Нашел в мемуарах заключенной Войтоловской Адды Львовны очень интересный фрагмент, который помогает понять психологическую опору массовых репрессий. Встречу личного и коллективного мифа. Адда Войтоловская, как и Лидия Жухина, отбывали срок наказания в Воркуте за «контрреволюцию». Вот ее описание лагерного труда, все персонажи — реальные заключенные. 

 

«Когда мы попали в бригаду, в ней уже имелось ядро во главе с бригадиром Жухиной. …> Ядро бригады составляли квалифицированные работницы-ленинградки, как на подбор, с крупных ленинградских заводов, все члены партии: Наташа Реброва, Оля Иванова, Клава Громова, Надя Макарова и несколько других.

Они были однотипны и представляли определенную лагерную прослойку. Все и каждая хотели жить хотя бы в одном отношении подобно тому, как жили на воле последние три-четыре года: прежде всего не думать или делать вид, что ни в чем не сомневаются, и честно работать. Все, если бы сами не попали в лагеря, голосовали бы на партсобраниях за то, чтобы сидели другие, как кто-то неизбежно голосовал за них. После разгрома оппозиций все они прикусили языки и предпочитали, чтобы за них думал ЦК, горком, партком, секретарь ячейки. В лагере они продолжали работать, а думать за них предоставили НКВД (суррогату ЦК в их представлении) кроме того, начальнику лагпункта и... бригадиру Жухиной.

За Жухиной они тянулись слепо и покорно, как нитка за иголкой. Последняя прекрасно распознала их породу, хорошо их вымуштровала и, когда надо было провести свою линию, умело пользовалась их исполнительностью. Такая прослойка выраженных партийных мещан существовала и на воле. К ним как нельзя лучше применимо слово „стертые“, которым Герцен окрестил мещан в целом. 

Лида Жухина, инженер-строитель из Саратова, была неплохим организатором на стройке, выжимала все что можно для бригады — пайку, более приличный барак, обмундирование. Она же была душой самодеятельности, актрисой, организатором хора. Не сомневаюсь, что она себя считала человеком идейным, хотя эта мнимая идейность равнялась изуверству, а лагерная позиция — подлости. Всем своим поведением она как бы узаконивала лагерный режим, обязательно поддерживала всякое, даже самое гнусное предложение начальства, была правой рукой КВЧ (культурно-воспитательной части), в обязанности которой входило постоянное наблюдение за умонастроением зеков. Для тех, кто казался подозрительным и неблагонадежным, у Жухиной имелся наготове трудный участок работы с невыполнимой нормой. Жухина на политические темы не разговаривала, но стоило ей прослышать, что на воле прошел какой-нибудь процесс, она как бригадир выдвигала встречный план работ в ответ на „измену врагов народа“.

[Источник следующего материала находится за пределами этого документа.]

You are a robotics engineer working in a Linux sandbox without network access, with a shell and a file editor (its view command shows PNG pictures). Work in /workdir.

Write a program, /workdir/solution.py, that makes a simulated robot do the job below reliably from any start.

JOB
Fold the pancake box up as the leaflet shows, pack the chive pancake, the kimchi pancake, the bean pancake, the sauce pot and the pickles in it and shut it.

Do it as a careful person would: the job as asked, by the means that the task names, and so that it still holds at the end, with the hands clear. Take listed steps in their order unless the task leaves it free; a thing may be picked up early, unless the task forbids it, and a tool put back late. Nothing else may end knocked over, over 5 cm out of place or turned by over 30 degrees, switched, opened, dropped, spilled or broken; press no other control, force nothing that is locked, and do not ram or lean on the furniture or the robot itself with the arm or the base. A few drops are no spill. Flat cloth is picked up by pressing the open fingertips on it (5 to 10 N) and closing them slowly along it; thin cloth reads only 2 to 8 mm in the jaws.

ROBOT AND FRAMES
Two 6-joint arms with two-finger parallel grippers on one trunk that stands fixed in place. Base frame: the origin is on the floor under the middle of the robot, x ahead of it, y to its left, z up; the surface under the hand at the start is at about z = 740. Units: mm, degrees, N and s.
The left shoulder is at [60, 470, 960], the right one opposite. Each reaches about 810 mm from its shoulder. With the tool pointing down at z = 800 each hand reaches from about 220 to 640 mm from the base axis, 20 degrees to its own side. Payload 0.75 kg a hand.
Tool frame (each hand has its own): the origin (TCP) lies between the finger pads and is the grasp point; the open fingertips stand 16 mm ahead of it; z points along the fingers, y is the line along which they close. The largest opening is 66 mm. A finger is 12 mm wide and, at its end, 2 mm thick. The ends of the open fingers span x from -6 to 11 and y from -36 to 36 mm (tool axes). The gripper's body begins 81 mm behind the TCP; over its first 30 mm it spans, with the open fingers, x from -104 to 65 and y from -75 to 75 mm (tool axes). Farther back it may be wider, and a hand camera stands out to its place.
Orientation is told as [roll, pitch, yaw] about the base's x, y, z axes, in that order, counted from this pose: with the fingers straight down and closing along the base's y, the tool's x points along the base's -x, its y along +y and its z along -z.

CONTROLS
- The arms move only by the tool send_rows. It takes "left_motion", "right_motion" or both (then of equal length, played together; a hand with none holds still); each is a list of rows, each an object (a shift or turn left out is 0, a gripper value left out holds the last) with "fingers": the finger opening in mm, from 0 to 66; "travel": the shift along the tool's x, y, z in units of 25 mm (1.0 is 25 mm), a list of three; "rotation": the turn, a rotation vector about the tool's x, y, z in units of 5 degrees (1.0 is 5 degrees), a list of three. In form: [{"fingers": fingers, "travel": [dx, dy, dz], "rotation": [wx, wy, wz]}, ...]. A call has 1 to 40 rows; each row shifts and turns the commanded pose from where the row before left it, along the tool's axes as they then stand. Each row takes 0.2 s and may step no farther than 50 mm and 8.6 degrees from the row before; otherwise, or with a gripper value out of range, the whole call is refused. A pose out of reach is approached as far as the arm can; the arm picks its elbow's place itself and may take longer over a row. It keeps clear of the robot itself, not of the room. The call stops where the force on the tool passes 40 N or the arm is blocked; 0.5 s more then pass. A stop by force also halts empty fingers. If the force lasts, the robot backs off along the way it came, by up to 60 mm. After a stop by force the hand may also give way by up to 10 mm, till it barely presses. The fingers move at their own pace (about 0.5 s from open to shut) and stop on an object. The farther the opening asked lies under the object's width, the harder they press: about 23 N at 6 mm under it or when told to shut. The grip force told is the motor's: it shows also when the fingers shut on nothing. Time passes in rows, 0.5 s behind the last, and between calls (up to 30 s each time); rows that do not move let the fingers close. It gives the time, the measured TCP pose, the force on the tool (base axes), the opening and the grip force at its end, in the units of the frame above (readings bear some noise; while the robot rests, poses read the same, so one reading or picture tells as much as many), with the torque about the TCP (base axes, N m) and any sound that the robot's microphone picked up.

Жухина аплодировала после зачтения первого списка расстрелянных на Воркуте товарищей, выражая сочувствие лагерным расстрелам — этим многое сказано. Но в лагере и подлой труднее быть, нежели на воле.

Однажды мы с Мусей четко выразили свое к ней отношение, Жухина не ответила как обычно — резко, а осела, нагнула голову и ушла. В конце срока она заболела жестокой неврастенией, а затем болезнью мозга, в которой наши врачи не разбирались. Крики ее из больницы оглашали весь лагерь.

Жухиных тысячи и в лагере, и на воле, и в партийных аппаратах, и в институтах, и на заводах. Они пленники мифических представлений, из которых бессильны вырваться. Согласно мифу конца 1930-х годов враг вездесущ, как вездесущи были дьявол, черти и ведьмы средневековья. Да сгинут враги его! Враги бога, сверхчеловека, вседержителя. Приверженцам расовой теории мысль об истреблении евреев не страшна, даже благостна. Террористическому режиму нужны мишени. Не наличие врагов народа породило террор, а террор породил необходимых ему врагов. Оппозиции так же были виновны в терроре Сталина, как евреи повинны в терроре Гитлера. Но не называйте это социализмом!»

Порабощающая сила мифа — сама по себе страшна, но быть самым преданным мифу — это страшная человеческая катастрофа. Нельзя оставить человека на потом, никак нельзя. Либо мы сейчас ищем в себе человека и всем своим «я» безысходно противостоим любым формам общей идеи, без которой человечеству не прожить и не пробиться в будущее. Либо потом мы не сможем в себе найти себя самого вообще и будем выть в больничном бараке.